Celà a commencé avec la colonisation française (1798 - 1805) et continua
avec le règne des Khedives. Le premier fut le Khedive Mohamed Ali (1804 -
1848). Mohamed Ali, tout comme ses successeurs, était sensible au
développement des Arts. Le règne d'Isma'Il (1863-1879) vît la construction
de l' Opéra du Caire. Les ensembles occidentaux s'y produisirent, les
instruments classiques séduisirent et peu à peu s'intégrèrent aux
formations musicales égyptiennes. Le violon pour sa part, n'arriva que
plus tard dans la musique arabe égyptienne. Les musiciens européens
affluèrent nombreux, de même que les professeurs de musique.
De nouvelles formes d'Art comme le Music Hall, devinrent très populaires
dès les années 20 au Caire comme à Alexandrie. A partir des années 30,
l'industrie du film égyptien était lancée. Jusque là, la musique classique
arabe et occidentale, de même que l'Opéra, étaient en majorité réservés à
l'élite. Le cinéma égyptien démocratisera la musique, le chant et la
danse, car une grande partie de la production cinématographique égyptienne
fera appel aux artistes phares du Baladi.
Même si la musique classique égyptienne a été fortement influencée par la
musique classique occidentale, on peut dire que de nos jours, l'Ame du
Baladi est restée purement égyptienne.
Le développement du Baladi
Le traditionnel "Ashra Baladi" a commencé par une danse "rurale", réalisée
par des hommes. Cette musique comportait donc 10 mouvements (Ashra
signifie 10). Il s'agissait, pour les danseurs, de mettre en valeur force
et virilité, notamment dans le Tahtib (grosse canne).

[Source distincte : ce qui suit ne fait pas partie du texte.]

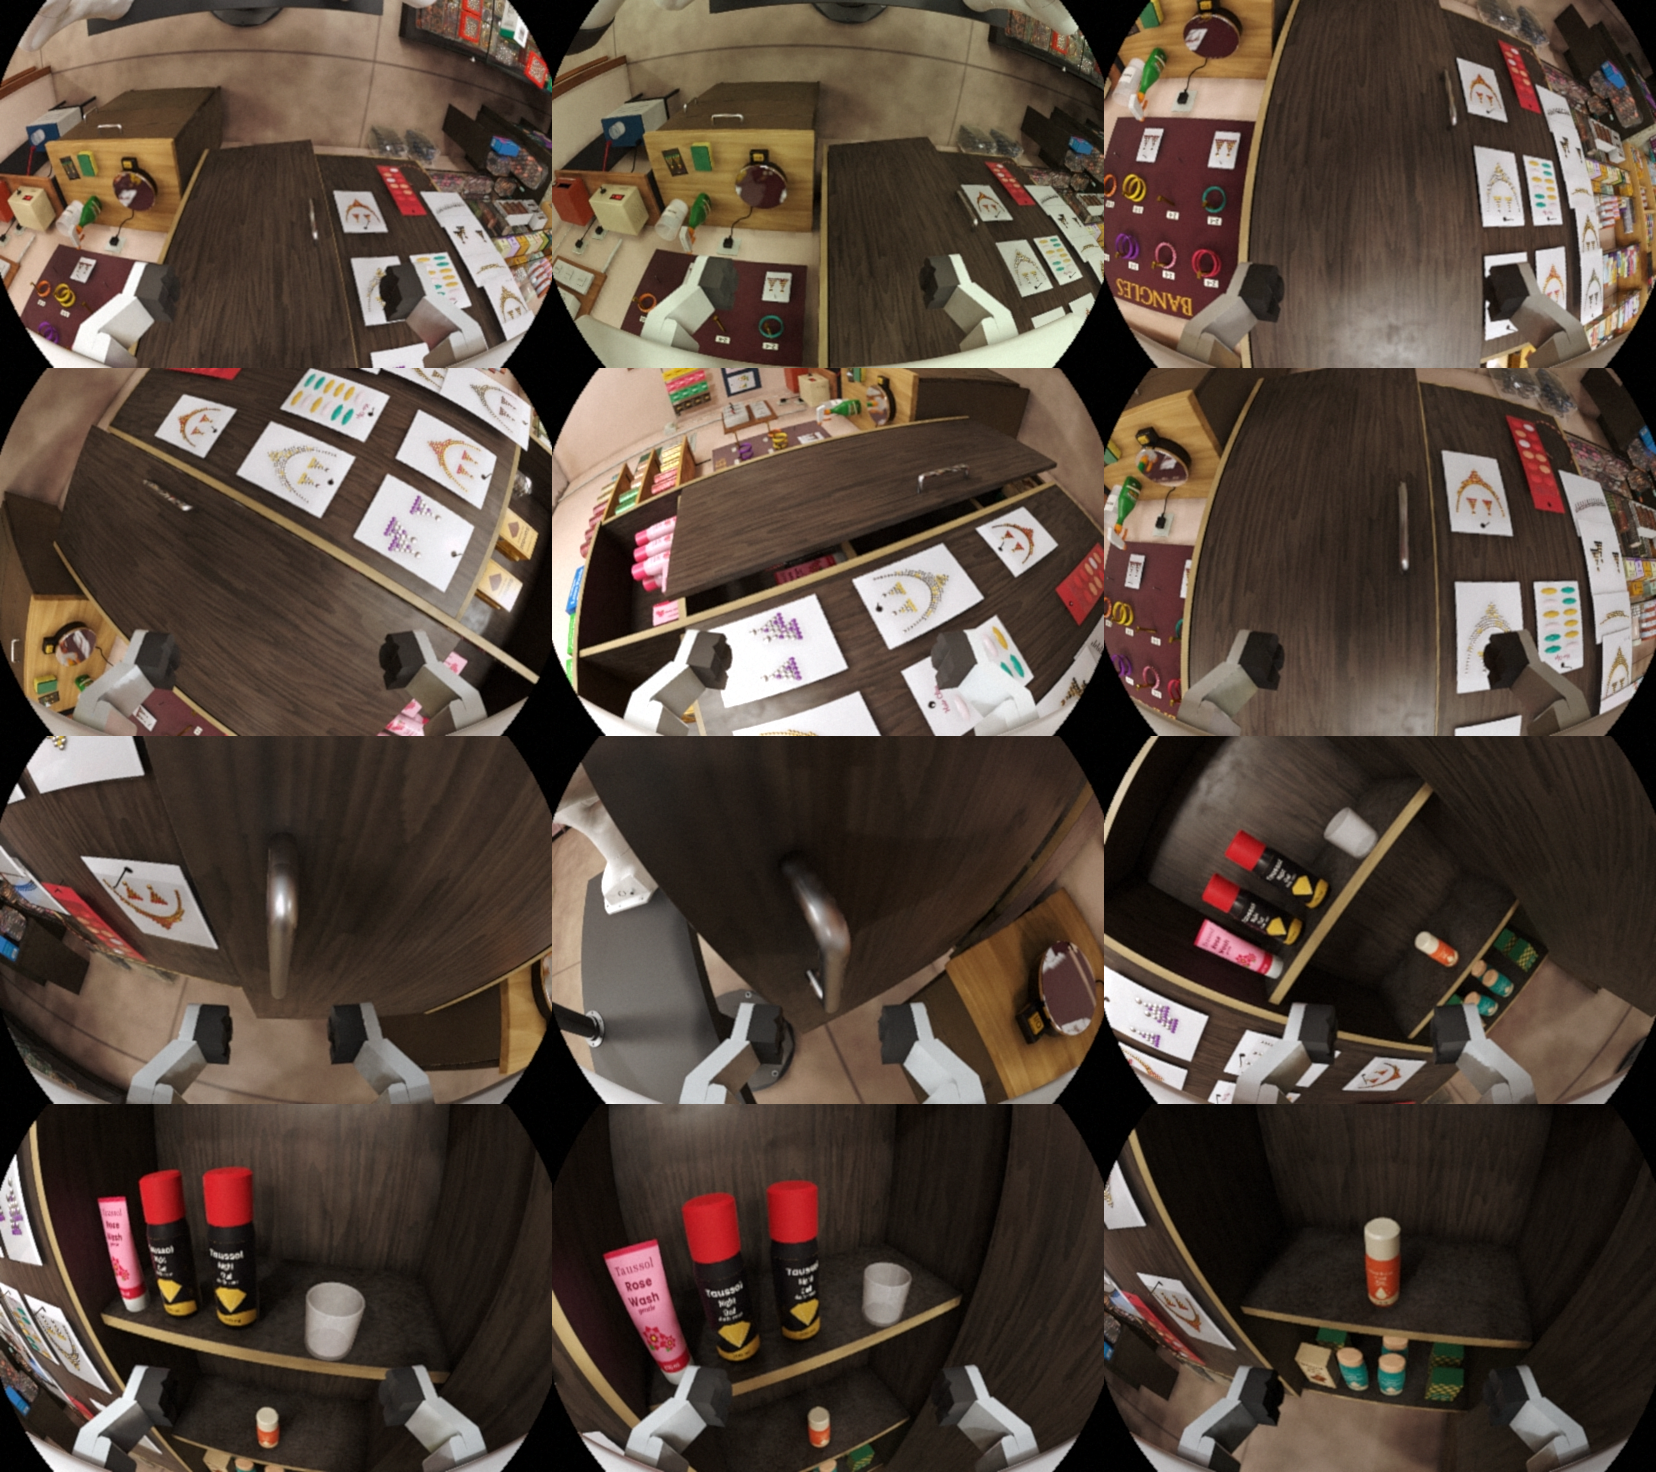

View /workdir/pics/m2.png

Pendant la période anglaise (1882 - 1922), la population rurale arriva en
masse au Caire, en quête de travail. Les fanfares militaires britanniques
importèrent les cuivres et les instruments à vent dans les formations
Baladi. La clarinette, la trompette, le saxophone et le concertina, plus
tard l'accordéon à touche, l'orgue fusionnèrent avec les instruments
traditionnels égyptiens comme le doff (tambour), naï (flûte en roseau) et
tabla (tambour sur pied). Cette combinaison d'instruments ouvrît des
possibilités gigantesques pour la musique et la danse Baladi. Le Baladi
taqasim ou Baladi improvisé fut alors créé pour les danseuses et elles
jouèrent un rôle très important dans son développement.

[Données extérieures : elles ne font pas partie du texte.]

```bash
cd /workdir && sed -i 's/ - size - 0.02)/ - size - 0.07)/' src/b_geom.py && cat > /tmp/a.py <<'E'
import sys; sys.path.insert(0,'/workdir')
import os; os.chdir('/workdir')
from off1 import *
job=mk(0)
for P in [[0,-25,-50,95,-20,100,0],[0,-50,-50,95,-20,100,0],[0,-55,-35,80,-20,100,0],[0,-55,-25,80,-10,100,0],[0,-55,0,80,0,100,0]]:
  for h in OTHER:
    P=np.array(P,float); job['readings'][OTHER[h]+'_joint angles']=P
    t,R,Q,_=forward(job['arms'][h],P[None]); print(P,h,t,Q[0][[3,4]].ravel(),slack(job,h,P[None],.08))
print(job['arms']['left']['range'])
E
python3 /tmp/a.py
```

La danseuse danse et le musicien joue dans une forme de dialogue
improvisé, avec variation successive des instruments. La danseuse traduit
par ses mouvements, l'expression et l'humeur du Taqasim. C'est comme un
jeu entre eux ; une complicité très étroite. Les airs traditionnels
restent un élément très important dans le Baladi. Dans le Mawal Baladi (Baladi
chanté), les paroles des chansons n'ont pas une grande signification. On
peut penser au Scatting en Jazz. Le chant est là pour exprimer des
émotions. Parfois, la danseuse peut également faire appel aux archétypes
tels que la paysanne, ou fallaha, la patronne, ou ma'allma, la femme sage,
ou alma, etc. La rythmique peut passe du gai à l'enjoué, du triste au
dramatique et même au lyrique. L'énergie, la mesure et les émotions de la
musique se reflètent dans le mouvement des hanches, du buste, des bras et
des mains. Ils peuvent être tranchants ou "coulants", fiévreux,
élastiques, sophistiqués, puissants, éthériques, lyriques, dynamiques ...
La complexité de la musique demande un haut niveau technique de la part de
la danseuse.
Les danseuses, les musiciens et les chanteurs Baladi ont longtemps vécu
rue Mohamed Ali au Caire. Les danseuses qui ont excellé répondent aux noms
de Suheir Zaki, Nelly Fouad. De nos jours, Luci illumine deux nuits par
semaine le Parisiana et Fifi Abdou, hélas trop rarement à mon goût,
explose dans les riches nuits du Caire.